Wir sind am Beginn unserer Sechs-Stunden-Tour, die zumindest auf diese letzte Frage, die Yishai Sarid in seinem Buch verhandelt, eine eindeutige Antwort geben wird. Die Polin Alicija Tarnowska hält ein Schild mit der Aufschrift "Deutsch", sie wird die deutschsprachige Gruppe durch Auschwitz führen. Sie ist klein und um die sechzig, lebt in Oswiecim und arbeitet seit 20 Jahren in der Gedenkstätte. An ihrer blassrosa Haube mit den kleinen Strasssteinen wird sich die Gruppe orientieren. "Wir betrachten das Konzentrationslager als Friedhof", es ist nicht einmal eine Aufforderung, sondern eine Art Selbstverständlichkeit, wie sie das sagt. Das heißt: essen und rauchen verboten, Mobiltelefone stumm schalten. Niemand macht hier Selfies.

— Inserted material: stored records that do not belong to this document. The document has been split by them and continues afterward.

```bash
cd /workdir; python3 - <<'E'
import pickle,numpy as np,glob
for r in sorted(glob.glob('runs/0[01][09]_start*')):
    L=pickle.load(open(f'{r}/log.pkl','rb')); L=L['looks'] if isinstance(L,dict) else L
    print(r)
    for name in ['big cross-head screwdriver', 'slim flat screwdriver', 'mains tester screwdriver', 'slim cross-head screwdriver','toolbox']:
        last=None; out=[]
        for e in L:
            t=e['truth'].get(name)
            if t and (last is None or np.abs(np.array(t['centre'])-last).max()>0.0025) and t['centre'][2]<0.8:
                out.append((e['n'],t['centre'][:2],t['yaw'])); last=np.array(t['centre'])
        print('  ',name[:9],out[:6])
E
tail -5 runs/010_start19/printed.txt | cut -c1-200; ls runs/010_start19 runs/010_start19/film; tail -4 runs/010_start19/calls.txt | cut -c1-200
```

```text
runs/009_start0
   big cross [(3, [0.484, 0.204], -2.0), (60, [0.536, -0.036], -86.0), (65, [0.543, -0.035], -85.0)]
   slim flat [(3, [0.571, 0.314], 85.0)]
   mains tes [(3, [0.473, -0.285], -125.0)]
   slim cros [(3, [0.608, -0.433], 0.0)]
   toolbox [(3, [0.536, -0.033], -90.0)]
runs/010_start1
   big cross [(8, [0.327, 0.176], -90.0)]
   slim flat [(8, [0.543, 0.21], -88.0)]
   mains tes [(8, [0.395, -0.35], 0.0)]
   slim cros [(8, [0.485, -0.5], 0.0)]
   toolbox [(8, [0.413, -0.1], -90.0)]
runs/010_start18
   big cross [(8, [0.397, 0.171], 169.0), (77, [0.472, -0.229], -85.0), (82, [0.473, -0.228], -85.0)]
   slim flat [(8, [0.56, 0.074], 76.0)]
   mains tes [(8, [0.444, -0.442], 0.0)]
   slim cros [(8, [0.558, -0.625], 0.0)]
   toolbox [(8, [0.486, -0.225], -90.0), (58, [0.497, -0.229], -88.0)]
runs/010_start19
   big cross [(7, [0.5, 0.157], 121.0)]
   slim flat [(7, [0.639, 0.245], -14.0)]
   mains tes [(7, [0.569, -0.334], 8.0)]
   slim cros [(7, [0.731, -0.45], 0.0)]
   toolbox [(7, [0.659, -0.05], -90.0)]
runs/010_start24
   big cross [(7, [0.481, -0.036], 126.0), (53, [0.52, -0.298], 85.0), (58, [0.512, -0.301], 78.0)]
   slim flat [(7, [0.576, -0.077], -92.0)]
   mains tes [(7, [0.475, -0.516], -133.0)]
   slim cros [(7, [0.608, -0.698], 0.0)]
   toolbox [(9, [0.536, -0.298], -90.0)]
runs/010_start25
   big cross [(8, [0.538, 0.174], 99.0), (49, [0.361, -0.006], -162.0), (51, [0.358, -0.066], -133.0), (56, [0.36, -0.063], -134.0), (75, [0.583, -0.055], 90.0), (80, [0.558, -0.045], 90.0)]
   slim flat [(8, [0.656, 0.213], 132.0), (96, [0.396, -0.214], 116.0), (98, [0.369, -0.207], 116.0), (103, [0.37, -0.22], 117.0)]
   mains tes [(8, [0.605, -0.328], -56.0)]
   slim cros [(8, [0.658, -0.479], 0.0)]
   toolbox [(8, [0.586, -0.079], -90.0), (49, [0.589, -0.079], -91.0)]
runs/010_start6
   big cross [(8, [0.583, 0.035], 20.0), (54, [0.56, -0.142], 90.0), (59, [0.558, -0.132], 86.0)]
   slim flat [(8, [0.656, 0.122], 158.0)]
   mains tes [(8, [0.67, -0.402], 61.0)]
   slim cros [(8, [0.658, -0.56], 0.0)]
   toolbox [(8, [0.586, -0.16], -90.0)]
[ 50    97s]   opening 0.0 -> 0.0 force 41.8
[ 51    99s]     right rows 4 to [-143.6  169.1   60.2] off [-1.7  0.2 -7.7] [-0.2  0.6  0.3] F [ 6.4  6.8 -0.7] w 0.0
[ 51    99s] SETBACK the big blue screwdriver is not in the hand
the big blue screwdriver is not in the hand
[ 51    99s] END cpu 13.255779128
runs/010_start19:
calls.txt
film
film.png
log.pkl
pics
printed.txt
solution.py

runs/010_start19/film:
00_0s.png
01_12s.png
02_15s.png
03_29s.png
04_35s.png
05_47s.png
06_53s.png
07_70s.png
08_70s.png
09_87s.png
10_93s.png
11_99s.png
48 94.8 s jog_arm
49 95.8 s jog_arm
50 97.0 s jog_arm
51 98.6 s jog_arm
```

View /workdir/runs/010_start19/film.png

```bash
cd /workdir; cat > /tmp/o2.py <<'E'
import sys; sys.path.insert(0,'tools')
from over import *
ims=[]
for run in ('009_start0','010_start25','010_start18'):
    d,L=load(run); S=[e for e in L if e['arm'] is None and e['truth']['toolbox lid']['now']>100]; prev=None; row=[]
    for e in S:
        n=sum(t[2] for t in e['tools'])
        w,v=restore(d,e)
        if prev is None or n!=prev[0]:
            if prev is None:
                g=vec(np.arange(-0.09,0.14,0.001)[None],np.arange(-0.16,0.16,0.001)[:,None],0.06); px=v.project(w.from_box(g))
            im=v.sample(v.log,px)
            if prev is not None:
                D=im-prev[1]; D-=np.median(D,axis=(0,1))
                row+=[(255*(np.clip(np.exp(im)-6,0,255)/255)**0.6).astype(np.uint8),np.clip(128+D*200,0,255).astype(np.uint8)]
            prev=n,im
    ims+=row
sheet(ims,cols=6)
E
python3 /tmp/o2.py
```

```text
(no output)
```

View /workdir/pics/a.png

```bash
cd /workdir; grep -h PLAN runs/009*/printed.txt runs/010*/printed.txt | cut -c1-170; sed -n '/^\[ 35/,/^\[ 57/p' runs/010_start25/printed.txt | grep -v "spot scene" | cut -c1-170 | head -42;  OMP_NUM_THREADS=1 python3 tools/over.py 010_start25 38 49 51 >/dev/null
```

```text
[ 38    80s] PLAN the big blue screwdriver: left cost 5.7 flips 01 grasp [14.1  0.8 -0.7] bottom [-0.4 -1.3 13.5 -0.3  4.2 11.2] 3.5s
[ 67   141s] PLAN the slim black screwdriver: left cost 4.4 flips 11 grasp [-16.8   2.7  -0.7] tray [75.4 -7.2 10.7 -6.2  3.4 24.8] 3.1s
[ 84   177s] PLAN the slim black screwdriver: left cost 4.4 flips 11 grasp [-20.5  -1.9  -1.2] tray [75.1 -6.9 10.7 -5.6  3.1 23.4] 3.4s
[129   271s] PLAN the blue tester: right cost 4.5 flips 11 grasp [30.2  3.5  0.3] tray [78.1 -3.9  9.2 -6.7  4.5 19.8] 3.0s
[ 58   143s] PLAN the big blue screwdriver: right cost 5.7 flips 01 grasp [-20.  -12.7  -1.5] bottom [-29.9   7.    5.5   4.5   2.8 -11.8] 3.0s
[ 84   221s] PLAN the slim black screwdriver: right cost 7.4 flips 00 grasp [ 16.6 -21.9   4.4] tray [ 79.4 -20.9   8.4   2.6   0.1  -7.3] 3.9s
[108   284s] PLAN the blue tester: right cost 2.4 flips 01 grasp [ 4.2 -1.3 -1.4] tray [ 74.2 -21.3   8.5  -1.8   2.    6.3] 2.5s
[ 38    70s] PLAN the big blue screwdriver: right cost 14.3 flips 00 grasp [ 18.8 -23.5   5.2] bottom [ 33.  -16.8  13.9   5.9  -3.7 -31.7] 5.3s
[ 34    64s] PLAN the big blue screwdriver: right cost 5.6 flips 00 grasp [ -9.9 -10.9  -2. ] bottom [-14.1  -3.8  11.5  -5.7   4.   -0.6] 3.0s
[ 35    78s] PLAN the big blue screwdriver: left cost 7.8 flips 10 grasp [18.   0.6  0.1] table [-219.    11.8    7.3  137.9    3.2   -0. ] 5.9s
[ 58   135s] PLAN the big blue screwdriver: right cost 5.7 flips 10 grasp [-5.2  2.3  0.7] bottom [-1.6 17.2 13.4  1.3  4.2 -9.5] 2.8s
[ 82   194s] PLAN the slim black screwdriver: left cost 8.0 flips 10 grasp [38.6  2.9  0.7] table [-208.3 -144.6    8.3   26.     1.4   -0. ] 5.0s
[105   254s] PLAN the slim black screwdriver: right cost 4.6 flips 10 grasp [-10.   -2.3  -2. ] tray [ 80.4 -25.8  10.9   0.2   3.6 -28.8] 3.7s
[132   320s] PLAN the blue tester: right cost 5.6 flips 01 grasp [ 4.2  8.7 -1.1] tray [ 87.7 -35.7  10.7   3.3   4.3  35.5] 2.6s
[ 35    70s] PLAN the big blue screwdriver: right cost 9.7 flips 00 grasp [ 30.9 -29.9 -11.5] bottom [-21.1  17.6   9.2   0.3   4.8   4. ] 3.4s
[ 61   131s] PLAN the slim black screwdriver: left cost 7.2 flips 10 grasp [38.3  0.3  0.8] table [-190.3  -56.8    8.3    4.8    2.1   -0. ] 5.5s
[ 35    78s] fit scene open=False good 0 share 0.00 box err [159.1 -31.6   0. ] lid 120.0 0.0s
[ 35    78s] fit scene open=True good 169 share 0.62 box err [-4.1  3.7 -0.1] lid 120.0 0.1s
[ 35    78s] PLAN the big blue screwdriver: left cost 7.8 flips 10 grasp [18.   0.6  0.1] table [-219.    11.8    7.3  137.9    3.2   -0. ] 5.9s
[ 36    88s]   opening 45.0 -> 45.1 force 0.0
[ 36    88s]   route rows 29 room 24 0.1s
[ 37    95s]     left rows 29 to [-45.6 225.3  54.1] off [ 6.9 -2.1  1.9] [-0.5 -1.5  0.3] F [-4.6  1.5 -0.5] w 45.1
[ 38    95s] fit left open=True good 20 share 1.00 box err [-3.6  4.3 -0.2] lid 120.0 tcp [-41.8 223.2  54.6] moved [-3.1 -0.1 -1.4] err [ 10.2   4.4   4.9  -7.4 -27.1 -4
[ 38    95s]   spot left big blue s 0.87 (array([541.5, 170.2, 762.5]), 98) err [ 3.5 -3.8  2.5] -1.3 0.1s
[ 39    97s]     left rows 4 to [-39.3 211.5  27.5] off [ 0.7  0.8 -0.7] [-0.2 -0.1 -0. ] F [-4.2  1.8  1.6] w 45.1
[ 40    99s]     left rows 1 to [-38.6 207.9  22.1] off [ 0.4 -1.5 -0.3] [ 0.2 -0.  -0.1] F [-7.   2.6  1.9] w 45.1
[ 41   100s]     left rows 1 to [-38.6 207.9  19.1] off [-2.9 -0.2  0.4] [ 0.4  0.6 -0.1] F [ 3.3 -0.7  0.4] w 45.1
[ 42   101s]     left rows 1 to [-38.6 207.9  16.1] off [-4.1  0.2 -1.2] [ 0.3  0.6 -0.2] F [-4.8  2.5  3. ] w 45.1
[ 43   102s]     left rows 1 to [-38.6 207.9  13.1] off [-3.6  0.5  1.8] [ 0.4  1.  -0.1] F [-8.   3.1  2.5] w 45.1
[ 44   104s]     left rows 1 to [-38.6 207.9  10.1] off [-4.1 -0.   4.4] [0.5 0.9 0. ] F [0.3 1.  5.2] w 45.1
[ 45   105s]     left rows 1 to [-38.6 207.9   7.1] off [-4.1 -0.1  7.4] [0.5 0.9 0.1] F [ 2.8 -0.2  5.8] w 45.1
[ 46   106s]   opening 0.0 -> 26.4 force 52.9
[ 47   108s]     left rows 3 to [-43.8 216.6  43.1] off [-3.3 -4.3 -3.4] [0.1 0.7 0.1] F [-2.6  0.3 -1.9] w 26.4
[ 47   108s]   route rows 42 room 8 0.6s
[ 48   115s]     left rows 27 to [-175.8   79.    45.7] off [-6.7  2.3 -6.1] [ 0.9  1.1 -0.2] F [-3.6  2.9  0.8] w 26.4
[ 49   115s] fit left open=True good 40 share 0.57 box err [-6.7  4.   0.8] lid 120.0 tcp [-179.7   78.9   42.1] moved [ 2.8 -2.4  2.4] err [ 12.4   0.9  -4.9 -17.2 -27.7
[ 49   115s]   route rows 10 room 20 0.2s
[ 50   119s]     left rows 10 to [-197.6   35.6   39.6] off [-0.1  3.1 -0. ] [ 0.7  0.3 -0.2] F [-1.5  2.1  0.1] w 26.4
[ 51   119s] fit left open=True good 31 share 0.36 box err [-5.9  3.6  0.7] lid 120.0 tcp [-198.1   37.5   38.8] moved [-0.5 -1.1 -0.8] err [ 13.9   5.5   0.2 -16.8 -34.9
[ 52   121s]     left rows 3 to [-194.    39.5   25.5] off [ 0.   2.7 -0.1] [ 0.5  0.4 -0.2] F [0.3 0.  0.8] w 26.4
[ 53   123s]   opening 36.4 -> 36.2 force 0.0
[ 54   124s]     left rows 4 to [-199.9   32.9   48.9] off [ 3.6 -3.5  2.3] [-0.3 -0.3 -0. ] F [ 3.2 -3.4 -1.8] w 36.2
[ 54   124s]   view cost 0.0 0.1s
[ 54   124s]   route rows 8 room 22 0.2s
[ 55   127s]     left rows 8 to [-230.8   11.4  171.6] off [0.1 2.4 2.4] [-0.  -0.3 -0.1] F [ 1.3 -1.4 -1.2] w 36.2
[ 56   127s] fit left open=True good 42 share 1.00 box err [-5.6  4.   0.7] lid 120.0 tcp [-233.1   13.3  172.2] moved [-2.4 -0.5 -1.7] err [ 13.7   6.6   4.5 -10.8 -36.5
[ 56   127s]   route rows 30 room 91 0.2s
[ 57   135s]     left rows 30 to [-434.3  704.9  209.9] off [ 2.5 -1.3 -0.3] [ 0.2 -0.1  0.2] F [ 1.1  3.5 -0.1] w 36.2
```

Besuchergruppen in der Gedenkstätte von Auschwitz.
Foto: Picturedesk

Obwohl auf dem Gelände des Stammlagers viele Besuchergruppen unterwegs sind, ist unter dem Schutz der Kopfhörer jeder für die nächsten zwei Stunden mit sich und dem Grauen allein. Nur Alicijas Stimme wird mit ihren Ausführungen auf Deutsch mit polnischem Akzent den Parcours durch die einzelnen Ziegelsteinbaracken begleiten. "Die deutsche Aggression traf Polen im Jahre 1939", ist einer ihrer ersten Sätze, und immer wieder wird sie auch auf die zahlreichen polnischen Opfer, die hier von den Deutschen ermordet wurden, hinweisen.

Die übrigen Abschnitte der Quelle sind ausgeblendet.